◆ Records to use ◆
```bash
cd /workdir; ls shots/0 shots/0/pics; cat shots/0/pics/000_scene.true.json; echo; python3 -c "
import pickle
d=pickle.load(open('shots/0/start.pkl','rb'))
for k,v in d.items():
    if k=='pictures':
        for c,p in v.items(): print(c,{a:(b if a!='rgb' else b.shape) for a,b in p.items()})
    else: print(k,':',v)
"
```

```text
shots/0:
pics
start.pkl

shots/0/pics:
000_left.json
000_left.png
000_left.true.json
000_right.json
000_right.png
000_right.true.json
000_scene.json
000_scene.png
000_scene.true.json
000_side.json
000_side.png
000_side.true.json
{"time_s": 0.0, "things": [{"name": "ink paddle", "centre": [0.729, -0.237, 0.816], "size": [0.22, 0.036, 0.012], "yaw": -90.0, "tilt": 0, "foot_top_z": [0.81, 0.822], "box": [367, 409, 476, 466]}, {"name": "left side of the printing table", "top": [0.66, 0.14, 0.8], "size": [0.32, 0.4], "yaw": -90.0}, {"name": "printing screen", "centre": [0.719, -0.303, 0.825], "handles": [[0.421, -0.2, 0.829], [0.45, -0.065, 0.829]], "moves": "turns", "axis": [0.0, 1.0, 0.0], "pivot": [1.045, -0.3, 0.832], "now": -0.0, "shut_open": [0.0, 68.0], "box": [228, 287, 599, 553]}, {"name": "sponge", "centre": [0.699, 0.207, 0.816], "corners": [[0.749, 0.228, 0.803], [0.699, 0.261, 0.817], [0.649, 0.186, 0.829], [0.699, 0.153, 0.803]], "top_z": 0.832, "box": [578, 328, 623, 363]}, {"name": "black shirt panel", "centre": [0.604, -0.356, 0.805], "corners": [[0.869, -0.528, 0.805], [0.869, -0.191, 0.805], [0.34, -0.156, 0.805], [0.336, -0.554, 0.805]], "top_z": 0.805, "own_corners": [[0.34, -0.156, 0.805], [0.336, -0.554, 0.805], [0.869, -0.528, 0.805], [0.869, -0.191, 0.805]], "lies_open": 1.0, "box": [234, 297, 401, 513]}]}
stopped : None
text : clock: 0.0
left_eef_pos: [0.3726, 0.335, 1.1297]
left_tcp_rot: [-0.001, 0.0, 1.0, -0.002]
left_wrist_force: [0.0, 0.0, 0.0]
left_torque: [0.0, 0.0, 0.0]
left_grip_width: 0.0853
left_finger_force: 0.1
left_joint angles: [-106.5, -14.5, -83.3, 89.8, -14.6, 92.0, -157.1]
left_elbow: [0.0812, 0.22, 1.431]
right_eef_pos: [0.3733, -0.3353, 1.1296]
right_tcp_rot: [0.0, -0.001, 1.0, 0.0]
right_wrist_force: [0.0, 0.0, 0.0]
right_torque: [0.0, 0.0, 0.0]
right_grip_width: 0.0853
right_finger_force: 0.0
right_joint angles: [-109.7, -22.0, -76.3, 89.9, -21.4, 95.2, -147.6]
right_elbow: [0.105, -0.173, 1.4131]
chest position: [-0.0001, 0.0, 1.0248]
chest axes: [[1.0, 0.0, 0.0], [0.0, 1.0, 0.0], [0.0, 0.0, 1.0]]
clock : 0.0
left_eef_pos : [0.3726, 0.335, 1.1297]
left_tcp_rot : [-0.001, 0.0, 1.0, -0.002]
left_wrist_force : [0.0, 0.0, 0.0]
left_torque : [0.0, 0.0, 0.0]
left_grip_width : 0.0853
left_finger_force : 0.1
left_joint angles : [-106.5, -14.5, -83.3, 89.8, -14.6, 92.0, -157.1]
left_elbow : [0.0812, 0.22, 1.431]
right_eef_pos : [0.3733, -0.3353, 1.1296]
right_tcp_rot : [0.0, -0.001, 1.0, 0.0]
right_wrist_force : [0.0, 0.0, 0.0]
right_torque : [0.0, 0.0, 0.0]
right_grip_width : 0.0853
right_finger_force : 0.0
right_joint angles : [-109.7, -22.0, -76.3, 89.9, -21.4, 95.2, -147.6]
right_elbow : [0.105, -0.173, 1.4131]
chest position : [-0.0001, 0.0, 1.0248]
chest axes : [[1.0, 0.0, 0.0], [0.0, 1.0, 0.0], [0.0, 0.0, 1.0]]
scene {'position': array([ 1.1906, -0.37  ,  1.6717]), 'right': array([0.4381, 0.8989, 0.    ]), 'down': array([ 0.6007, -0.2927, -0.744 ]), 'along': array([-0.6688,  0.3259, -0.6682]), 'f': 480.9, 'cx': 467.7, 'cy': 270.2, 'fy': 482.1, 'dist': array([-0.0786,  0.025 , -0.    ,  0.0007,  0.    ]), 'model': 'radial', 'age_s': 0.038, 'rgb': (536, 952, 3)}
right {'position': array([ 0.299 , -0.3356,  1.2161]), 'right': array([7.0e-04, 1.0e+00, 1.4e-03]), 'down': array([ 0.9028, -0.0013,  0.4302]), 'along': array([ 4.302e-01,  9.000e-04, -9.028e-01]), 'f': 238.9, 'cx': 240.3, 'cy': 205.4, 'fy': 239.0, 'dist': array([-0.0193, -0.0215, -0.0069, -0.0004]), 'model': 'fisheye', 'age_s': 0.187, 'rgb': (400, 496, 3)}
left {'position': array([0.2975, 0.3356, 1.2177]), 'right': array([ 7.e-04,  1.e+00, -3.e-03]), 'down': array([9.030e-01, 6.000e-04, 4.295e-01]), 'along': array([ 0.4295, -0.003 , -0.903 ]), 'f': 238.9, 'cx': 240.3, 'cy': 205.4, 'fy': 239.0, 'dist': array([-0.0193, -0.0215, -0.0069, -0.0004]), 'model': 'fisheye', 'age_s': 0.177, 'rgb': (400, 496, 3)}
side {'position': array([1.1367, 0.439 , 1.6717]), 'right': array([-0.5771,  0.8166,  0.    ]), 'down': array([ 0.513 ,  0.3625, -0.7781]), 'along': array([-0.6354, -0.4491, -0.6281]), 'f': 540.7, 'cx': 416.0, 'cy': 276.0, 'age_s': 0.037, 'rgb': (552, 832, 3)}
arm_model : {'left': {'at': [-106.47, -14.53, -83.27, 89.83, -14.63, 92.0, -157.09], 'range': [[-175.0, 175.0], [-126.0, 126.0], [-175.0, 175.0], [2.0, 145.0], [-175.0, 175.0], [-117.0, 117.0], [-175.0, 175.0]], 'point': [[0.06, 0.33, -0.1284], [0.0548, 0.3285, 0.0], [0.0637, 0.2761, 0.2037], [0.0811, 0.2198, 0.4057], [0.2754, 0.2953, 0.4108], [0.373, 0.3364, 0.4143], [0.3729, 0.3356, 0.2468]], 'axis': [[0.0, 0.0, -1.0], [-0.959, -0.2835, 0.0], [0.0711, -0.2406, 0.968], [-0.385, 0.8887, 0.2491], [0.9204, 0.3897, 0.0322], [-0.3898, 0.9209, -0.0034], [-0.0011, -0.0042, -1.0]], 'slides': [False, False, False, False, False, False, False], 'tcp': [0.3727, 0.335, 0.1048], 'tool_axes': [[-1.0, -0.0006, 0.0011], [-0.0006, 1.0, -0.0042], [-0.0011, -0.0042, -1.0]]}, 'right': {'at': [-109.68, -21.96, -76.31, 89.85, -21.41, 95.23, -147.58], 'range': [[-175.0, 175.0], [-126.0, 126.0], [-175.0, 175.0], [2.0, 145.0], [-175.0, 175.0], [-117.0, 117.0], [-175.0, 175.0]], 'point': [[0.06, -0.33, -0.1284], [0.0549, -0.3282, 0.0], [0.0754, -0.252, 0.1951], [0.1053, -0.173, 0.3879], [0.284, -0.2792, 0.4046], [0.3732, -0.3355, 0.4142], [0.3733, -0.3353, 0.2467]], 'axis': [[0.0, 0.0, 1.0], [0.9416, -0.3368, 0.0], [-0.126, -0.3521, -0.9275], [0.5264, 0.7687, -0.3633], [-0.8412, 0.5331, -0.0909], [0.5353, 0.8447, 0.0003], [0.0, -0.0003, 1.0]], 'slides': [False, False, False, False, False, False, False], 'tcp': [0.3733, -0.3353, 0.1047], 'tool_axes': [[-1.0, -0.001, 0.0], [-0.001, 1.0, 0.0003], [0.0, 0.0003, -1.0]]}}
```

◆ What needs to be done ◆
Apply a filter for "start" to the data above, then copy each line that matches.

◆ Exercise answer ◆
d=pickle.load(open('shots/0/start.pkl','rb'))
start.pkl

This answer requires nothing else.